When I was twelve, I had the world’s meanest boil on my ass. Picture the swollen eye of a pissed-off bull, Aztec red and glaring. I’d run my palm with wonder over the furuncle’s tender heat and trace the rising, tight flesh to a pale tip that when brushed made my arms stiffen and toes clench. The day that boil popped was one of the worst of my life.

Hours were spent face down on my bed while the attic fan in our small elbow of a house droned, culling the scent of honeysuckle through my bedroom window. Those bushes were my favorite place in the world at that time. They’d inched up through the clay-cobbled dirt around our trailer in Argyle, Texas, and as they unfurled in the sun, I retreated to their shadow. That crosswork thatch of limbs laid sun-dappled shade under my window and I’d sit on the cool, damp earth, full of breath and light.

Butterflies flooded the air around the vines. The honeysuckle attracted clouds of them, each a fluttering thumbsmear of color. Flying in and around the bushes, the butterflies landed on my arms, tickled paths across my scalp. There was an immediacy to that experience that lifted one beyond the gravity of the skin.

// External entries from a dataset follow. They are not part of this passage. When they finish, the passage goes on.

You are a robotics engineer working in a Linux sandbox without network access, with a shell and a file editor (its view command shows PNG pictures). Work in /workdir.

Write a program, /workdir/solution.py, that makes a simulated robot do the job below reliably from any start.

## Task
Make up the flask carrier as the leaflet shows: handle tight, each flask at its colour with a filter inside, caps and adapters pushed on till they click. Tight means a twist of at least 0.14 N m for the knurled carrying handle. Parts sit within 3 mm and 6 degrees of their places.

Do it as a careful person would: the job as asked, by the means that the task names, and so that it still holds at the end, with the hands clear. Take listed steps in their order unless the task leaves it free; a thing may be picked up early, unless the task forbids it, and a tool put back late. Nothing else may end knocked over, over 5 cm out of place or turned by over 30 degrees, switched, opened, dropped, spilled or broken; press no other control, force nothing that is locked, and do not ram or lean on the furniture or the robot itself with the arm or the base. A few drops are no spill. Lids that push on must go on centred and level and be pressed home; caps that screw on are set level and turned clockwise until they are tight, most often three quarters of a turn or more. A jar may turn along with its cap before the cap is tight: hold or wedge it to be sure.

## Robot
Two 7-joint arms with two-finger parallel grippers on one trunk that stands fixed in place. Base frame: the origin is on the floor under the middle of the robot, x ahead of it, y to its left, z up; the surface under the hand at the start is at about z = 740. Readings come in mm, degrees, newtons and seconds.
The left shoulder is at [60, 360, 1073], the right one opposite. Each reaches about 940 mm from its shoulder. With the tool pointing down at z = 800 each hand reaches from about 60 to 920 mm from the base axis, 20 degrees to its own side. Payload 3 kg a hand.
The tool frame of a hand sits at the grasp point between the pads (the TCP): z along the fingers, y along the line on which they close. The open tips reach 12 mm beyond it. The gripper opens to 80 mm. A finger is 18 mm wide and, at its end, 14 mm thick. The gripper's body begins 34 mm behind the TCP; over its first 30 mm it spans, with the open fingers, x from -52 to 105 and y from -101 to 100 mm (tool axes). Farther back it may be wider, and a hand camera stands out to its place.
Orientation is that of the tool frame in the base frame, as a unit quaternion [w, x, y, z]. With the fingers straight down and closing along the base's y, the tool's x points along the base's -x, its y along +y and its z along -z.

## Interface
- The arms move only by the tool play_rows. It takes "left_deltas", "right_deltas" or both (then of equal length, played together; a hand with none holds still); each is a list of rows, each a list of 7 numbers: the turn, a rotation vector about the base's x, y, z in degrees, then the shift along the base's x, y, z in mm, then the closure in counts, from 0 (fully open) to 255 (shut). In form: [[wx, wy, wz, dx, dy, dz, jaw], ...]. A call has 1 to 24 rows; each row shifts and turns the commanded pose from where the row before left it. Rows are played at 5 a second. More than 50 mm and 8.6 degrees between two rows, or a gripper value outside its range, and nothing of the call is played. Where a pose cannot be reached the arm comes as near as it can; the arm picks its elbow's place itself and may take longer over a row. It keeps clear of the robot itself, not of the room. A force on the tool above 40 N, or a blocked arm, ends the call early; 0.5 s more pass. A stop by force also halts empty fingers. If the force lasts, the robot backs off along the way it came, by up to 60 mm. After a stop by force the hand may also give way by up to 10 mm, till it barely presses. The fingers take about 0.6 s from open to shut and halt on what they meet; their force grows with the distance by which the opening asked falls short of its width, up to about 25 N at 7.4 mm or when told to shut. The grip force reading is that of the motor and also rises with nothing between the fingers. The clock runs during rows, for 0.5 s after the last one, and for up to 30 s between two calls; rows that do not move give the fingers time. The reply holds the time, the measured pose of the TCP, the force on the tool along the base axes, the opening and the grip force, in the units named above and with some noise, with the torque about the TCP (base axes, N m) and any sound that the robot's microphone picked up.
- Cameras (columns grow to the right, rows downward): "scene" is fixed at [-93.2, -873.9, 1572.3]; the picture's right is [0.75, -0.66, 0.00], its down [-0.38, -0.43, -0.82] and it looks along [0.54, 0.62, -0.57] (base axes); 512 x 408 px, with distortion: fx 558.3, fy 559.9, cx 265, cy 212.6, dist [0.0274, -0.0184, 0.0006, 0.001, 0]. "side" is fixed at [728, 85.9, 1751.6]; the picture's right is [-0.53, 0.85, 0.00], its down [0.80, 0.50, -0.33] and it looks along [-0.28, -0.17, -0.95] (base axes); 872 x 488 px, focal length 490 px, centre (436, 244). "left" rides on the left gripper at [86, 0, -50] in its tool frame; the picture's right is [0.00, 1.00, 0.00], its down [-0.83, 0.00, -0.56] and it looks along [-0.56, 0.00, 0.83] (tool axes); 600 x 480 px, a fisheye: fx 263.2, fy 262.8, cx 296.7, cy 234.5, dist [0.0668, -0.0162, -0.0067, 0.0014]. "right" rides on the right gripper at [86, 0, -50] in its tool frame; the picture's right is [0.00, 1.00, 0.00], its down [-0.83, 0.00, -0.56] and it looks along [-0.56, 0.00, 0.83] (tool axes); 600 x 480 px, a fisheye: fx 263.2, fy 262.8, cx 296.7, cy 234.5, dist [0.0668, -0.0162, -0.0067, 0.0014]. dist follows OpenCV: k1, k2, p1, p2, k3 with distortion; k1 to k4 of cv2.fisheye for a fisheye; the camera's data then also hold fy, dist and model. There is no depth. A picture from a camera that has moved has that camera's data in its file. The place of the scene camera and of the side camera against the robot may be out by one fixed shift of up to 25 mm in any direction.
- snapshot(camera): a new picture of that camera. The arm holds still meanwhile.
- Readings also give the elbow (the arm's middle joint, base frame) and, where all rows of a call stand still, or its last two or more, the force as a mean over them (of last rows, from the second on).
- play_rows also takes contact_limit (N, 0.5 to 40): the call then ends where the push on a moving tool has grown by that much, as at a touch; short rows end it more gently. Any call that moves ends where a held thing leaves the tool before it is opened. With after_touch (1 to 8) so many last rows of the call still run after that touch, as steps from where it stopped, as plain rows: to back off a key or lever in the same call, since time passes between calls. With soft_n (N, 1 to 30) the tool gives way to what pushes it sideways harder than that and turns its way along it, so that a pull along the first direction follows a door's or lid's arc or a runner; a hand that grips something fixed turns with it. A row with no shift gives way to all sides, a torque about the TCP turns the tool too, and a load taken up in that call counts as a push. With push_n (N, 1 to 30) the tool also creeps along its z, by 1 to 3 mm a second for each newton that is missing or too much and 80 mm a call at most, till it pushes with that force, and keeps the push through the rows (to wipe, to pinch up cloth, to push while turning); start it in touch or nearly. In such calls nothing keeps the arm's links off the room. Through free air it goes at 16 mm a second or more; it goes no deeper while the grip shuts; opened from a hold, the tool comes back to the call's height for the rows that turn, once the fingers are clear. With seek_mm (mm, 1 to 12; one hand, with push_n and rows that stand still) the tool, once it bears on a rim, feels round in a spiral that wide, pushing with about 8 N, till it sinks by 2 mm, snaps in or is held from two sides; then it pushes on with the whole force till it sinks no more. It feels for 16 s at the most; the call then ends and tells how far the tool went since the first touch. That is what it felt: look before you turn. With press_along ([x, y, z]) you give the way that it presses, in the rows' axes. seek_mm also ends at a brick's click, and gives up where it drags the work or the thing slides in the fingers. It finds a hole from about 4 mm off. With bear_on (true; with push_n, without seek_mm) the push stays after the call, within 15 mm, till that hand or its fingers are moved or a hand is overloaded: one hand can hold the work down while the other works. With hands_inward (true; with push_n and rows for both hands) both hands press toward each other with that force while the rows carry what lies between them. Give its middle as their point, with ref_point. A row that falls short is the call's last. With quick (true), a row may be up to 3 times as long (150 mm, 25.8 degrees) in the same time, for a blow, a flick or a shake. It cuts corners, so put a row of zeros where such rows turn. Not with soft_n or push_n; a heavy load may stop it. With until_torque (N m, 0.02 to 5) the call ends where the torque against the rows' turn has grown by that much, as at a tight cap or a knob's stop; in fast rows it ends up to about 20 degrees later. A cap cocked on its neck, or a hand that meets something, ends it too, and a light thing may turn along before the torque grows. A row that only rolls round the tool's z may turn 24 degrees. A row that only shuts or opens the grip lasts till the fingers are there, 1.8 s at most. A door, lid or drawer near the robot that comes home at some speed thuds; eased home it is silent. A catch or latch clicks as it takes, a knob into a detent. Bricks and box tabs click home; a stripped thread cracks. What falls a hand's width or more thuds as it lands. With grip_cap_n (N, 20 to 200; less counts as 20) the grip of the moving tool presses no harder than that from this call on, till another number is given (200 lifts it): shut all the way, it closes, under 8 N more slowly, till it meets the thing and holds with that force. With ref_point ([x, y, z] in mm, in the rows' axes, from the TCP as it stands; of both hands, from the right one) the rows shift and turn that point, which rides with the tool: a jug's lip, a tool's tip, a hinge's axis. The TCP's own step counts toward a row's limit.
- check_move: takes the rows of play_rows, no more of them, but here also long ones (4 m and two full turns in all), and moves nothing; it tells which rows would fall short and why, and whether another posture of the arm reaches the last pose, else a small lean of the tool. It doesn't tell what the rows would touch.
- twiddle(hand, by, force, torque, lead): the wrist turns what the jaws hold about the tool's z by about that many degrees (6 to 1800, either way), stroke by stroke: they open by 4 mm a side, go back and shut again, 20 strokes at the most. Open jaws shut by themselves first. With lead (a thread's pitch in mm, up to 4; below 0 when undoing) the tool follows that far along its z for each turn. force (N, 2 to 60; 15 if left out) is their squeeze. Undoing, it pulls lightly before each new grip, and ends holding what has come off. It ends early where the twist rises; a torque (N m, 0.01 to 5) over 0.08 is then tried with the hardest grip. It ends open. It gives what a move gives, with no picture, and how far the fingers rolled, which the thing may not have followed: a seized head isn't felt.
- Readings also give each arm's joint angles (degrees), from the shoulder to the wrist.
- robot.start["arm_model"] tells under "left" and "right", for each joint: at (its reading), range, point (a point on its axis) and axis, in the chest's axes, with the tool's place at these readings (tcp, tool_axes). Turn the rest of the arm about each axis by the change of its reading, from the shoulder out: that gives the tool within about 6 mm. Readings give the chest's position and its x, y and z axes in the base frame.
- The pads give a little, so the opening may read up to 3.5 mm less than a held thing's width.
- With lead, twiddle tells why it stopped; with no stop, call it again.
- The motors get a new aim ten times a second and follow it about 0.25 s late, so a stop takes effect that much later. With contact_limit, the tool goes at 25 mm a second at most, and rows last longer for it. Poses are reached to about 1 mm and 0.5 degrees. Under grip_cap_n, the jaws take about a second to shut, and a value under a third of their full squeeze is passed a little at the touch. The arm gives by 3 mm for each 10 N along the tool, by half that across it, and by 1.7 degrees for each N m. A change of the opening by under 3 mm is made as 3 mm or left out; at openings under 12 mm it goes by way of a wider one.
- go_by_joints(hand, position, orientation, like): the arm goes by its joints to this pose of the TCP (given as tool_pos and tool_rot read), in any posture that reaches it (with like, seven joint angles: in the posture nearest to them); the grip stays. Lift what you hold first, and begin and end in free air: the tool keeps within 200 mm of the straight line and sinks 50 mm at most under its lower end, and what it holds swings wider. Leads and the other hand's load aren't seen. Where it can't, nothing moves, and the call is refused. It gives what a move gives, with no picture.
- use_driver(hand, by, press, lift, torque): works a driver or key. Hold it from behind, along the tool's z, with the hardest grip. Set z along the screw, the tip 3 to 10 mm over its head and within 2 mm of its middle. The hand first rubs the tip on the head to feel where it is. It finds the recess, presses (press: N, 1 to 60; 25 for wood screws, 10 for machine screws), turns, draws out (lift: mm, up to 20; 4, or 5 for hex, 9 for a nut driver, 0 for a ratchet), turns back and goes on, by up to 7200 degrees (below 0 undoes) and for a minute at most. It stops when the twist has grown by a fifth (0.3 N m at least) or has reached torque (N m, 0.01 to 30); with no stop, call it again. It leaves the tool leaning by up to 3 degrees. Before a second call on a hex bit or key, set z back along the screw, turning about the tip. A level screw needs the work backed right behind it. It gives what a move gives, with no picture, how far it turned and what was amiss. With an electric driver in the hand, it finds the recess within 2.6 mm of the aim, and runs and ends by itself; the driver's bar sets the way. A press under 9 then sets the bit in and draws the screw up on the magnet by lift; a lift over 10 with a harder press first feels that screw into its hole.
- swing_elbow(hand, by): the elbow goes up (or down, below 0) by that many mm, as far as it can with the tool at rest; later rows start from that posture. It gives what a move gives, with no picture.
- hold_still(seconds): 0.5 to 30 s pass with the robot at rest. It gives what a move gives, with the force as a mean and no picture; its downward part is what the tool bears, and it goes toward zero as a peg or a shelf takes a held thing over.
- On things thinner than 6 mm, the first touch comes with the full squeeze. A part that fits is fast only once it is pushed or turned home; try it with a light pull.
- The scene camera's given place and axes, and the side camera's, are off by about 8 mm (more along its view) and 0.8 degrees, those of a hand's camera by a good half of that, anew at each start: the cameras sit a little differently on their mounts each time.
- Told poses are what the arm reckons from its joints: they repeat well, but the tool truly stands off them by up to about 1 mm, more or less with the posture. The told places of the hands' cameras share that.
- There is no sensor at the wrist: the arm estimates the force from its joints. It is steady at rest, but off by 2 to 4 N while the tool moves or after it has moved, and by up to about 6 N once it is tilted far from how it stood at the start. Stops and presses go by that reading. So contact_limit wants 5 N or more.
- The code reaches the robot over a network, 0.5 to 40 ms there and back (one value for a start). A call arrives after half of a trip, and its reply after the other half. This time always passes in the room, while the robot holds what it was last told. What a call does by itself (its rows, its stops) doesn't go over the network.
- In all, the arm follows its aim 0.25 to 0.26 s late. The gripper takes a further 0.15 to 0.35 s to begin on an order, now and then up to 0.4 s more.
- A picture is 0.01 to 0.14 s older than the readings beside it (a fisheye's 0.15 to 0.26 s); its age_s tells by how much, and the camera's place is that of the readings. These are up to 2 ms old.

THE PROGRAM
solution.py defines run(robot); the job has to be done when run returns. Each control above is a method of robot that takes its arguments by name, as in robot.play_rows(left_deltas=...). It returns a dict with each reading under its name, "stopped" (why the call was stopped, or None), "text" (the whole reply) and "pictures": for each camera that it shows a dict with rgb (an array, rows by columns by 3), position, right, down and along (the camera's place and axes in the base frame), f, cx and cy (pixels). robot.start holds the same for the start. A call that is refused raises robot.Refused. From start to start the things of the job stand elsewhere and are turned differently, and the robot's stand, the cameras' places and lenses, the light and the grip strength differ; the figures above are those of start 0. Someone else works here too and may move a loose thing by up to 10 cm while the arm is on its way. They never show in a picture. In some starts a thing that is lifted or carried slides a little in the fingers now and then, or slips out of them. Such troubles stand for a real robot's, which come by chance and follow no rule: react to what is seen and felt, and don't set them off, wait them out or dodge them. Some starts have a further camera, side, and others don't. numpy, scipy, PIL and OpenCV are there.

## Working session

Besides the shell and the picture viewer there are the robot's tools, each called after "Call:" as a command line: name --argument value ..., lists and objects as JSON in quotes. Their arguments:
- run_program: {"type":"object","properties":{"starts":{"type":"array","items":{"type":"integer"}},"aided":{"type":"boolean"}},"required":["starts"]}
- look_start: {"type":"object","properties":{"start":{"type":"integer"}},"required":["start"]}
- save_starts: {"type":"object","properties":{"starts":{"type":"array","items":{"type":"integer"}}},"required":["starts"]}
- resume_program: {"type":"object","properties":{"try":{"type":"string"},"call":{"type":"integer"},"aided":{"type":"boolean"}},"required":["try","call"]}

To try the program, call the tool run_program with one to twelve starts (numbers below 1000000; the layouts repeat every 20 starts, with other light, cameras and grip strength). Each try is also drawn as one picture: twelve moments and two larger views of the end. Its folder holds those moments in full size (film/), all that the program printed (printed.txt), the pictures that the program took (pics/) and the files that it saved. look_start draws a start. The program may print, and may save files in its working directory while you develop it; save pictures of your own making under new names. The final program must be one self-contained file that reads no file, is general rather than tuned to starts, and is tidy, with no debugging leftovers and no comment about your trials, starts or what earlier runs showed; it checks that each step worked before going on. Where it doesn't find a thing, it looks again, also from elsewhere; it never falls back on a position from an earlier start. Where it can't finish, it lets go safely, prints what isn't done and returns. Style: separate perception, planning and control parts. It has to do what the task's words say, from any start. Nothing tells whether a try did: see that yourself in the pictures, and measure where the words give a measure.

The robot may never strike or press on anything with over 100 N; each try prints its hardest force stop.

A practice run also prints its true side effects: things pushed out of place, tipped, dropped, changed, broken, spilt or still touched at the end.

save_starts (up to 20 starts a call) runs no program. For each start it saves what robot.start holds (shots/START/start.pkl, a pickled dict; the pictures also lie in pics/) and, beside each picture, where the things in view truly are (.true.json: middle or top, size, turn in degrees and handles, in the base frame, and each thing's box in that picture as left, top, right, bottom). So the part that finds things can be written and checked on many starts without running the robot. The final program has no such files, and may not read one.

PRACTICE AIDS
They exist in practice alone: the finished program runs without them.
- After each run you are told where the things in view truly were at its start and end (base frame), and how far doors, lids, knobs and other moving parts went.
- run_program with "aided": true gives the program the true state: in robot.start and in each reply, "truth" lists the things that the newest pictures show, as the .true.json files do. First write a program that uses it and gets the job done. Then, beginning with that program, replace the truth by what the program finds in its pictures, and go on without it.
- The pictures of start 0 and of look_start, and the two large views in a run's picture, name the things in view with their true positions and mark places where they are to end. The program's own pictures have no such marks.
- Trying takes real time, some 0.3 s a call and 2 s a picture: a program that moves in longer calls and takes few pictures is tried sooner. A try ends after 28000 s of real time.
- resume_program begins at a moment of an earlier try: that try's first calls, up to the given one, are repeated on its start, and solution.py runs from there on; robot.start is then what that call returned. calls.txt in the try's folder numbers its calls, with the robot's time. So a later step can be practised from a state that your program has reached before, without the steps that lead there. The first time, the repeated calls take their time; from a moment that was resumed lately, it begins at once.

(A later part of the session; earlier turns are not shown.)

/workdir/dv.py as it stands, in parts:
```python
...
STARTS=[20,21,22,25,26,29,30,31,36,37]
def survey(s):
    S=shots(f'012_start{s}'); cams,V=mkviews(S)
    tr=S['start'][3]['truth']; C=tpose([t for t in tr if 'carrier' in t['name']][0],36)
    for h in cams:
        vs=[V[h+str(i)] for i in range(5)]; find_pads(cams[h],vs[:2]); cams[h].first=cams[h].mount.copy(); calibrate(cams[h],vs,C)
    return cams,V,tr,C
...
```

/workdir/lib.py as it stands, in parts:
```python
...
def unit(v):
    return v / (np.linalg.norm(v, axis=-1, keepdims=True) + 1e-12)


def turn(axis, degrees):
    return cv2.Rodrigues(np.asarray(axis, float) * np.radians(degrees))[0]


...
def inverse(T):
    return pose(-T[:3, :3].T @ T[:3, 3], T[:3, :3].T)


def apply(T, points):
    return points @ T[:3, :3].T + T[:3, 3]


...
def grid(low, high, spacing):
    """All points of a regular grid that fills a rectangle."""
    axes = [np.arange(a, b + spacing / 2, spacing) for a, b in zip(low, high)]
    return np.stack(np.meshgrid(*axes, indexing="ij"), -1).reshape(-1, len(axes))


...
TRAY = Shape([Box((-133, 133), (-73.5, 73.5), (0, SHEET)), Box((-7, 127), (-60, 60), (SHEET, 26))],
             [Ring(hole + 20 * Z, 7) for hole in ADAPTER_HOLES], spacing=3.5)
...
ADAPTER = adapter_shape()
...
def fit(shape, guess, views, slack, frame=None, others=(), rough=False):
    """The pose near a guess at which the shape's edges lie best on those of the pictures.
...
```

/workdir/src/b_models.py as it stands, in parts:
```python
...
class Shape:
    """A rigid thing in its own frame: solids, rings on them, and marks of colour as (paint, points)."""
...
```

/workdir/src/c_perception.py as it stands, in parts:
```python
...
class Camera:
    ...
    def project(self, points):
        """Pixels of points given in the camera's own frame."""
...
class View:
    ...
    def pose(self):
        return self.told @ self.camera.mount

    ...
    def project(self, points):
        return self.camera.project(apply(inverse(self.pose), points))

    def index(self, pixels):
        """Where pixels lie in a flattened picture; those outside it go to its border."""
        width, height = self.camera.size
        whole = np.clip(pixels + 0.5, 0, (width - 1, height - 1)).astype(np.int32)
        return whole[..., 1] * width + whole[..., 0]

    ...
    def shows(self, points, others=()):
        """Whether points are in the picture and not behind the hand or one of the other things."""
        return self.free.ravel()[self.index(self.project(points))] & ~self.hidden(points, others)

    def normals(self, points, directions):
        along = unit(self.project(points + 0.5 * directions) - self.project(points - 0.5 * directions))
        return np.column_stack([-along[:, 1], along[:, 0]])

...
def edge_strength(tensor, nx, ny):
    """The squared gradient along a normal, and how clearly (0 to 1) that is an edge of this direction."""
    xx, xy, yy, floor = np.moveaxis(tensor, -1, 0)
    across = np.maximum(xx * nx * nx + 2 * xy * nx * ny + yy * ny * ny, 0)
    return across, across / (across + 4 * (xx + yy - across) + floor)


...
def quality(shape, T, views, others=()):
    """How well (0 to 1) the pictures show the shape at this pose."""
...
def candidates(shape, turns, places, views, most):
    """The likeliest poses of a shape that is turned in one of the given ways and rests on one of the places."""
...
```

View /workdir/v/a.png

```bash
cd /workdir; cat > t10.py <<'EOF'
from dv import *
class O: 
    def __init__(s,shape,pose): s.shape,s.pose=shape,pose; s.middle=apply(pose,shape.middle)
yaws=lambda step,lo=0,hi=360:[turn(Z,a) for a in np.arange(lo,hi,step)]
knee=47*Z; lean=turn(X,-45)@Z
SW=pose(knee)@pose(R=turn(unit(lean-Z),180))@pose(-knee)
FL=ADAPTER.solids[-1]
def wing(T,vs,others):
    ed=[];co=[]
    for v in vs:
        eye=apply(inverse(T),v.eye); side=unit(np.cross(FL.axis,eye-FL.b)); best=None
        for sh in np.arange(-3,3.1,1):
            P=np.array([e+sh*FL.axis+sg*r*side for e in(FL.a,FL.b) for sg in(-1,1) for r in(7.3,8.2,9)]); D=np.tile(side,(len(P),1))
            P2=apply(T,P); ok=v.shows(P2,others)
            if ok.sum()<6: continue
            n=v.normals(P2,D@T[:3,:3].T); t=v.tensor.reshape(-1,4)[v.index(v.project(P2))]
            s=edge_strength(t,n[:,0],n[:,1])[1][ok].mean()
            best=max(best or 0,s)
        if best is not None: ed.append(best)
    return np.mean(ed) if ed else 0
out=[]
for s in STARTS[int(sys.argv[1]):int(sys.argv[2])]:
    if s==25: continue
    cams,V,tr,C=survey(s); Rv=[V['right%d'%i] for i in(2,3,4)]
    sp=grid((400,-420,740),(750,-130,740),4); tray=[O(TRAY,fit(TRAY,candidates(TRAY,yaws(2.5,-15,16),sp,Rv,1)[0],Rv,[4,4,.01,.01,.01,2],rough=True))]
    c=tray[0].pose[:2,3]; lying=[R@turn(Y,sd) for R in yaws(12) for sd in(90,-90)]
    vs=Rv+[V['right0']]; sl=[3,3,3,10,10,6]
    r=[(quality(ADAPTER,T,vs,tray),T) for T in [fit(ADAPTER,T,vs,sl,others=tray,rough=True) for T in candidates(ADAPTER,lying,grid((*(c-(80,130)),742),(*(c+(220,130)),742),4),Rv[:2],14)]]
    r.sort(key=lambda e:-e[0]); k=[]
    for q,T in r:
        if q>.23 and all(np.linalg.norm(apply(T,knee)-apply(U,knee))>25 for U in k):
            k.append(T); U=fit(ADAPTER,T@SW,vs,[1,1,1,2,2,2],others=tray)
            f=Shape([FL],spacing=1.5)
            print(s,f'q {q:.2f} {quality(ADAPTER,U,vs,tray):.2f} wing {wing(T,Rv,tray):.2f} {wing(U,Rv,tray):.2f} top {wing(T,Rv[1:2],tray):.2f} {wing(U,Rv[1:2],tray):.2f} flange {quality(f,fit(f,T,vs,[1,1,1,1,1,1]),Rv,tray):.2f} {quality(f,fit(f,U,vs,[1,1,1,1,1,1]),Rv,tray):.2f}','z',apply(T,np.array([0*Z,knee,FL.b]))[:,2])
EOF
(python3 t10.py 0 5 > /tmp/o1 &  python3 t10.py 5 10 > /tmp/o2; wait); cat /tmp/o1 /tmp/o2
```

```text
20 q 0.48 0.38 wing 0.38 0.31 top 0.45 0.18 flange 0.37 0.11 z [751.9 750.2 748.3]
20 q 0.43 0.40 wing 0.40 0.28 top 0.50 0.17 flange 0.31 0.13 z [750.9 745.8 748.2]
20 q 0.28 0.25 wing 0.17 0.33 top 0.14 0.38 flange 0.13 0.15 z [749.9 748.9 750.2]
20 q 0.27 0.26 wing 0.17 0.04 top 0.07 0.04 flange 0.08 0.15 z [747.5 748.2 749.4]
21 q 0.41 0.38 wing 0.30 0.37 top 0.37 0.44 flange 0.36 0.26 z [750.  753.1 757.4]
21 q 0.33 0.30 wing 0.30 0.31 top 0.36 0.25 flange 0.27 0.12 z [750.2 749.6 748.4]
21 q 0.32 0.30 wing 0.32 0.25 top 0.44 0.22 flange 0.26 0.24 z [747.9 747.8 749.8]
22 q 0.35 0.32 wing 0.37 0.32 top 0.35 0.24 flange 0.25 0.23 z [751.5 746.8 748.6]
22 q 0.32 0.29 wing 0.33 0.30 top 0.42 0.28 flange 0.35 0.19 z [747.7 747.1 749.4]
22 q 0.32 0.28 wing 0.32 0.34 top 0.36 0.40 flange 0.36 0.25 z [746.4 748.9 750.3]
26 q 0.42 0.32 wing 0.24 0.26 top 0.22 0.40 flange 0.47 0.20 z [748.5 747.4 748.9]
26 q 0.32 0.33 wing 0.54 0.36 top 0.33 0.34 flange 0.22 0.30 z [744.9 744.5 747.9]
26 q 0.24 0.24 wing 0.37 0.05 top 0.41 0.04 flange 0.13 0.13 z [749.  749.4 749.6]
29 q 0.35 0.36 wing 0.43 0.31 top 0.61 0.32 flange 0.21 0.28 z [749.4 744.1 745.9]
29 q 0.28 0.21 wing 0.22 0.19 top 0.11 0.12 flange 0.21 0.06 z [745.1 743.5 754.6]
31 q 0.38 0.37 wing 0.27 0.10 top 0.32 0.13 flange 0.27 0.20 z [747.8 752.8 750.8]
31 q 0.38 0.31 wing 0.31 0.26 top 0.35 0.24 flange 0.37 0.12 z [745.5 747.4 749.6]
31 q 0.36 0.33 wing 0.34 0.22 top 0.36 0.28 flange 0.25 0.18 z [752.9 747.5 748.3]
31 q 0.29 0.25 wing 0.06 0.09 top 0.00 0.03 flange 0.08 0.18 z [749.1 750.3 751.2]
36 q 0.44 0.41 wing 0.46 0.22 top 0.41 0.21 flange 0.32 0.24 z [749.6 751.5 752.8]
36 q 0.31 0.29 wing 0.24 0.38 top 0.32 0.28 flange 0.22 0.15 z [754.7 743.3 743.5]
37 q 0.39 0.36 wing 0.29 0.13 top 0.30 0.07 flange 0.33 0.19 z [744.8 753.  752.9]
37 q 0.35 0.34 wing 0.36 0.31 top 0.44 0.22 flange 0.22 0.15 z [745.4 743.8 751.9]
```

But of course, my hidebound father tolerated none of that woolgathering. One day he thumped his Bible down on my bedside table, opened to Job, his mophandle finger stabbing at the verse. “Unlike him, I believe you done something wrong,” he said. Then he flicked his finger against the back of my thigh near the boil and I bucked on the bed. “You think about what sins brought this upon you.”